Der Rückgang betrifft demnach beide Geschlechter, der Anteil von Mädchen an allen Tatverdächtigen unter 21 liegt derzeit bei 27,9 Prozent. Bei der Jugendgewaltkriminalität fällt der Rückgang mit 13,5 Prozent noch deutlicher aus: 2012 ermittelte die Polizei im Bereich Gewaltkriminalität insgesamt 2.238 Tatverdächtige unter 21, das sind 349 weniger als 2011. Ihr Anteil an allen Tatverdächtigen bei Gewaltdelikten reduzierte sich nochmals spürbar von 35,6 auf 32,1 Prozent. Neumann und Kopitzsch machen dafür die verbesserte, übergreifende Behördenarbeit verantwortlich.

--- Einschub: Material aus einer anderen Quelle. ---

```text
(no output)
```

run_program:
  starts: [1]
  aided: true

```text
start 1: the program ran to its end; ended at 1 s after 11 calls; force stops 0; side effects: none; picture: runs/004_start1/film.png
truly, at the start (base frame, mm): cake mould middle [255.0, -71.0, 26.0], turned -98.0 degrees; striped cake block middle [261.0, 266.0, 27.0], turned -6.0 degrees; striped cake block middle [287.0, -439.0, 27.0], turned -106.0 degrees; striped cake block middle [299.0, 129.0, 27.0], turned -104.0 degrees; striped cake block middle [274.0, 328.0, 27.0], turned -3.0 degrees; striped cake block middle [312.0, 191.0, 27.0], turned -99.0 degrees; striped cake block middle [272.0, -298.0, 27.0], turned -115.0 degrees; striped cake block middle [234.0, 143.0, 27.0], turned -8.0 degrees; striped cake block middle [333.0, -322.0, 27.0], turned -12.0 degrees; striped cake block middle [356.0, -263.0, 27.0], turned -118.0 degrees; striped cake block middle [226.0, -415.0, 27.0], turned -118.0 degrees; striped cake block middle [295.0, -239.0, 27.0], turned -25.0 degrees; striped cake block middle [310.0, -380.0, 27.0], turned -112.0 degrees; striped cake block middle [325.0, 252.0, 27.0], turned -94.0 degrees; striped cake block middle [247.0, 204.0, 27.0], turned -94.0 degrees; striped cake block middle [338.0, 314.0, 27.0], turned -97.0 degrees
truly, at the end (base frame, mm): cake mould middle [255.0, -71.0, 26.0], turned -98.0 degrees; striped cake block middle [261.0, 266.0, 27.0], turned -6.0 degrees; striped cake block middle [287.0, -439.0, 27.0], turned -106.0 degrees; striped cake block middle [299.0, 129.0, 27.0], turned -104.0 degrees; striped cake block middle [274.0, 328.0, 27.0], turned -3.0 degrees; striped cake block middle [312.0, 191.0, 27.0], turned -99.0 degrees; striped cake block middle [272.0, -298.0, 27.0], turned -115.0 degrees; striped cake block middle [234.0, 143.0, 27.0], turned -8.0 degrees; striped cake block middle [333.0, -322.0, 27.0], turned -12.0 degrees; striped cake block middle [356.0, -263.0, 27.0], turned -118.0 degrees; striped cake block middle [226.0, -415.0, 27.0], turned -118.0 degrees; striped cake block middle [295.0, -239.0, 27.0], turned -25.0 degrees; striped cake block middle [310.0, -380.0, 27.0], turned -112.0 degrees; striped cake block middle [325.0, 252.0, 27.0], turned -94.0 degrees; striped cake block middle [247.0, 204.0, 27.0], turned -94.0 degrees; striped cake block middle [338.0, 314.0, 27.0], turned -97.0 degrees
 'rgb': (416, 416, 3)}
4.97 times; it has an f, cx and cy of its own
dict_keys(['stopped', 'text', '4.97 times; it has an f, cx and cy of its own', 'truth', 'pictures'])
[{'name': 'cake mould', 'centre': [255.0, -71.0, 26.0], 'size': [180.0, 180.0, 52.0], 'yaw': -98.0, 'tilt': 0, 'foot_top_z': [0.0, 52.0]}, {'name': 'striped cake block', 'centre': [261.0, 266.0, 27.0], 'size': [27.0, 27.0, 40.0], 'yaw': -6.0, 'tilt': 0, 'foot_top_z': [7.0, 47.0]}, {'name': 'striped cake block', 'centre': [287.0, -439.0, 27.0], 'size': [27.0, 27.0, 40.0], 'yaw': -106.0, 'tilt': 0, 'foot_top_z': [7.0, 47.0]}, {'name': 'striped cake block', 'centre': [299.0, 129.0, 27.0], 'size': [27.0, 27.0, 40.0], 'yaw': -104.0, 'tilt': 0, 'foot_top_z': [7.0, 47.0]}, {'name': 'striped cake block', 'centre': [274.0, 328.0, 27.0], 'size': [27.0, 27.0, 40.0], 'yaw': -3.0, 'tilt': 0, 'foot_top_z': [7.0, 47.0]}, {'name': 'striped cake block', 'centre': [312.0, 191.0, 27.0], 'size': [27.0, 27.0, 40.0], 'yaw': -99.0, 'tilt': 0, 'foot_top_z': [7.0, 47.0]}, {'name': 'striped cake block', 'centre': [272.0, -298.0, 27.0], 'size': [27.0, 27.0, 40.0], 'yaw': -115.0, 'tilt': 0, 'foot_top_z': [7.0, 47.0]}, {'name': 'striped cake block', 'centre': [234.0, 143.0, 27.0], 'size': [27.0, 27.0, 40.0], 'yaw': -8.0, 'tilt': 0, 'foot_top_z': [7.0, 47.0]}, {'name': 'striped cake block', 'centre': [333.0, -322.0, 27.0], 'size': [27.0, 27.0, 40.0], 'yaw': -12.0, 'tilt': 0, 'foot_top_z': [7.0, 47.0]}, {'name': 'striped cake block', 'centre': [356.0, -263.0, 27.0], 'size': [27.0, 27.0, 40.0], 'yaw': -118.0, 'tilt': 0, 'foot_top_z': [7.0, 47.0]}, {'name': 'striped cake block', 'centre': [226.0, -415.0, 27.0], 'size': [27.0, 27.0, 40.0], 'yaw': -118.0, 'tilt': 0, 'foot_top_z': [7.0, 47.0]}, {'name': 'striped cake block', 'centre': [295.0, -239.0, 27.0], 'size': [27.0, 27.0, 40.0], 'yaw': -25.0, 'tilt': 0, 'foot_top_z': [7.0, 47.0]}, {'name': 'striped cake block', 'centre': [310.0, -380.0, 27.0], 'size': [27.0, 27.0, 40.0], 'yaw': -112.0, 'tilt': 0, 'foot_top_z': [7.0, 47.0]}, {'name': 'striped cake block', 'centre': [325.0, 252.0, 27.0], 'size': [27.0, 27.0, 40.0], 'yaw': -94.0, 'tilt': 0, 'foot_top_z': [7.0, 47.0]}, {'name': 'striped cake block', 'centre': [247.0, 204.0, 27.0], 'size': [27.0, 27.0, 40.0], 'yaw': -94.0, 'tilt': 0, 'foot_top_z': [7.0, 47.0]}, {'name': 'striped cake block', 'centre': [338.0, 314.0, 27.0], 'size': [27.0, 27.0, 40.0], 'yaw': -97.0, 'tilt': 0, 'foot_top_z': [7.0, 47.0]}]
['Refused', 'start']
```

Bemerkenswert sei, dass es im Jahr 2012 erstmals keinen Banküberfall in der Hansestadt gab.

Mehr Tötungsdelikte

Bei den Tötungsdelikten verzeichnete die Polizei eine Zunahme um 14 auf insgesamt 75 versuchte und vollendete Taten, bei Vergewaltigungen und sexuellen Nötigungen stiegen die Fallzahlen um 25 auf 169, lagen damit aber immer noch deutlich unter dem Durchschnitt (238 Fälle) der vergangenen zehn Jahre.

Das Thema Autobrände, das seit 2010 die Polizei und die Medien intensiv beschäftigt hatte, scheint sich "beruhigt" zu haben. 2012 war im Vergleich zum Vorjahr ein deutlicher Rückgang der Fallzahlen um 132 (minus 45,1 Prozent) auf 161 Taten zu verzeichnen. In mehr als 60 Prozent der Fälle kam Vandalismus als Motiv in Frage. Als gute Nachricht werteten die Ermittler, dass die Aufklärungsquote bei verdoppelt werden konnte, von 12,6 Prozent (2011) auf 25,5 Prozent.

Zahl der Autodiebstähle sank

Die Zahl der Autodiebstähle reduzierte sich auf 18.953 Fälle (minus 3,9 Prozent). Das ist laut Polizei der niedrigste Wert in Hamburg seit mehr als 40 Jahren. Entsprechend gingen auf die Diebstähle der bei den Tätern besonders begehrten Navigationsgeräte um 460 (- 13 Prozent) auf 3.091 Fälle zurück, die Zahl der gestohlenen Airbags verminderte sich sogar um 20,7 Prozent auf 589 - das sind 154 Fälle weniger als 2011.

Wie das Hamburger Abendblatt vorab erfuhr, ist die Zahl der Einbrüche in der Hansestadt im vergangenen Jahr deutlich gestiegen. 2012 gab es rund 9,4 Prozent mehr Haus- und Wohnungseinbrüche als im Jahr zuvor. Die Entwicklung in Hamburg deckt sich mit dem Bundestrend. Die ohnehin niedrige Aufklärungsquote – bisher lag sie bei 8,3 Prozent – ist offenbar noch einmal um 0,4 Prozent gesunken. Bei 40 Prozent der gemeldeten Taten sei es aber beim Versuch geblieben.